This year, it was pretty clear the annual Christmas Pageant at St. Paul’s Episcopal Church in Chestnut Hill was not going to happen.
For the last several years, Hill resident George McNeely has been co-director of the annual Christmas Pageant at St. Paul’s Episcopal Church in Chestnut Hill. And this year, it was pretty clear that the annual gathering – the dozens of children and others, in close proximity singing songs, was not going to happen as Covid-19 continued to worsen.
McNeely said he ran into Rev. Jared Kerbel, who leads St. Martin-in-the-Fields, and as they commiserated about holiday plans, they began to develop the idea for an outdoor event. A committee was formed including Kerbel and St. Paul’s interim rector Rev. Albert Ogle and the plan for a “holy walk in the tradition of Las Posadas, a Latin American custom in which people participate in a recreation of Joseph and Mary seeking an inn before the birth of Jesus.
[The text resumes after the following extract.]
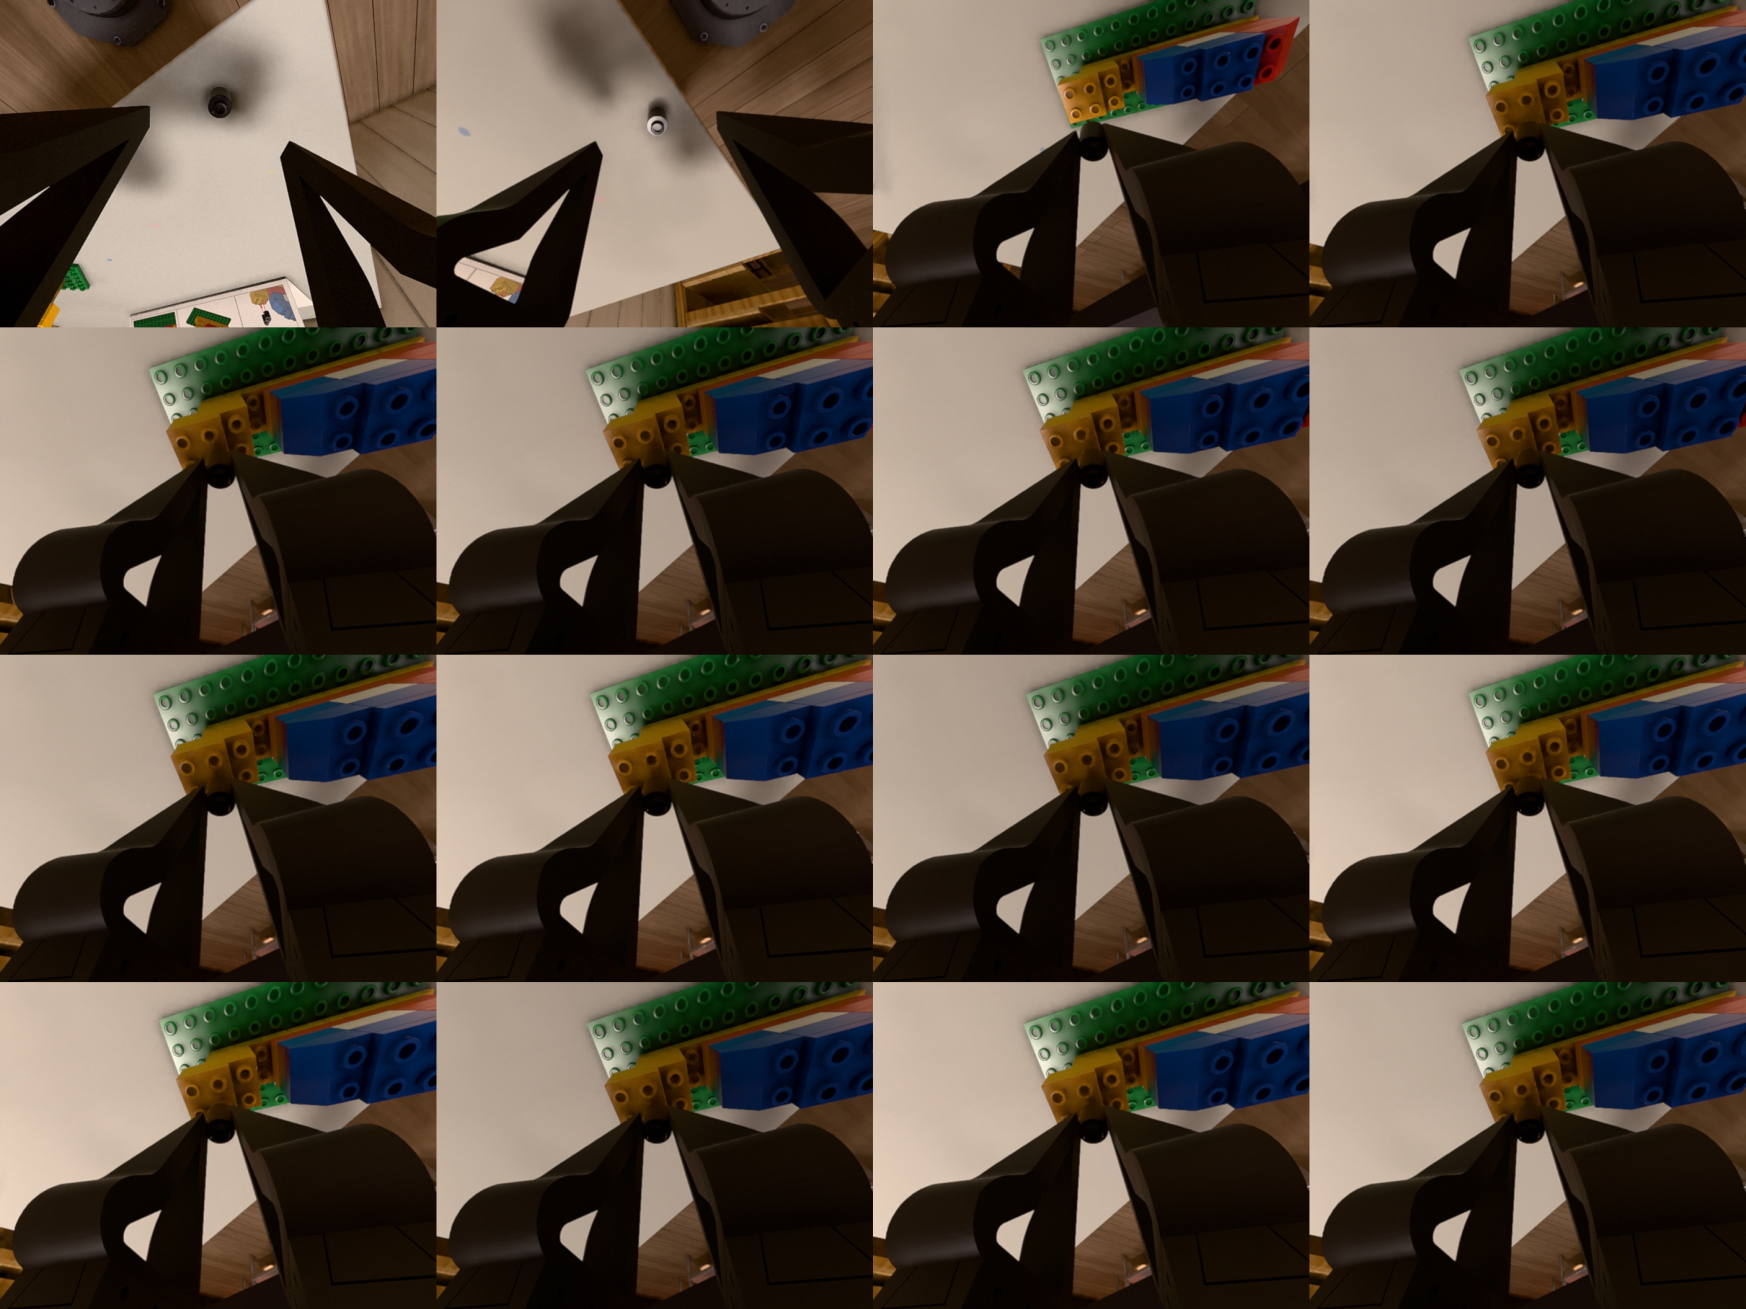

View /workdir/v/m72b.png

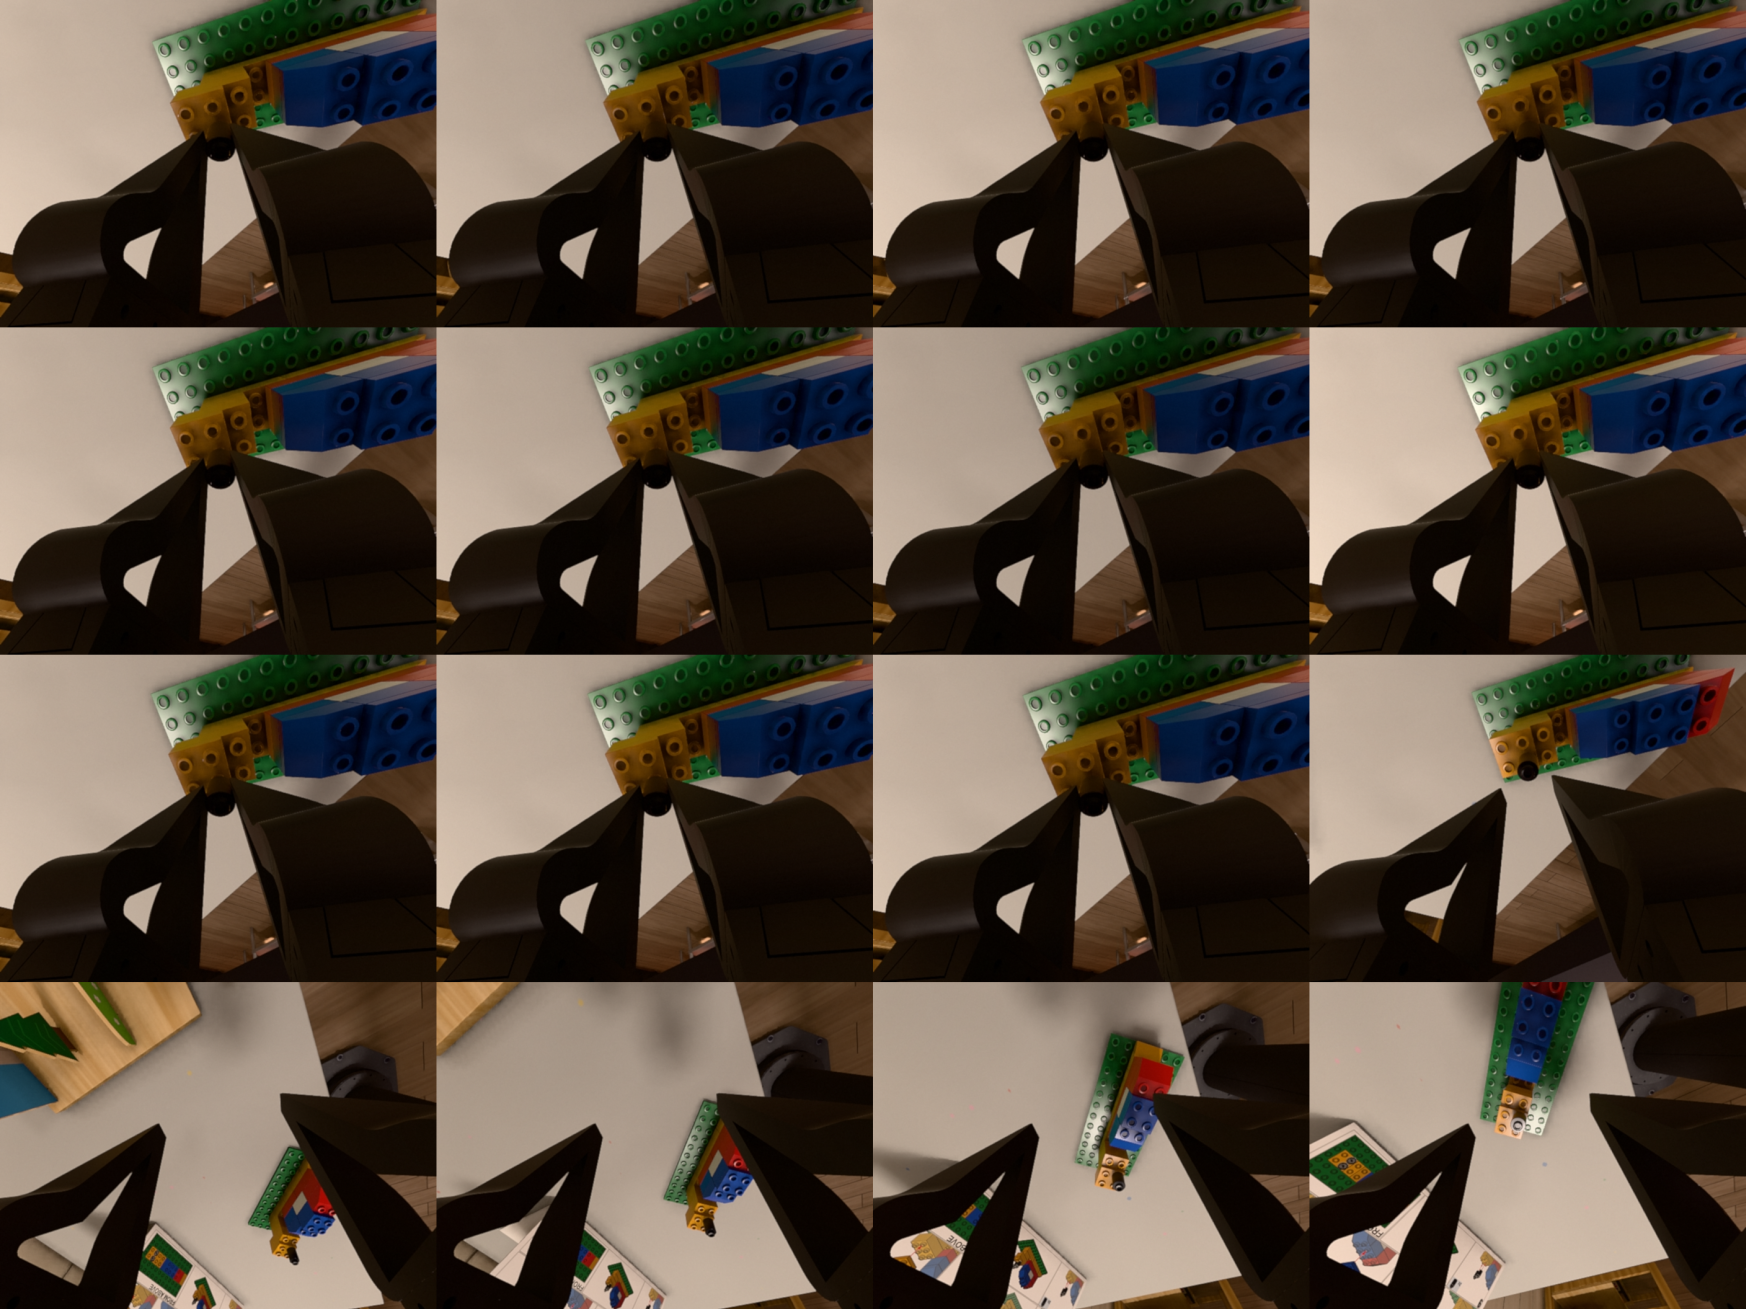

“We had to come up with some theme and so we decided to use the arrival of the Holy Family looking for an inn, which is the scene in the Christmas pageant in a way, where they get turned away at the inn and they’re looking for a place to stay because the baby's about to be born.”
In addition to St. Paul’s and St. Martin’s, Our Mother of Consolation, Chestnut Hill Presbyterian Church and Christ Ascension Lutheran Church agreed to participate in the event and get the word out to their communities.
To organize the stops for the procession, Rev. Ogle contacted Molly Ellis, owner of Threadwell in Chestnut Hill, and she organized a group of Avenue businesses including Artisans on the Avenue, Noble Good, TC Unlimited, Tailored Home, McNally’s Pub, Busy Bee Toys, Sarah Campbell, El Quetzal and J McLaughlin to participate as “stops” along the way.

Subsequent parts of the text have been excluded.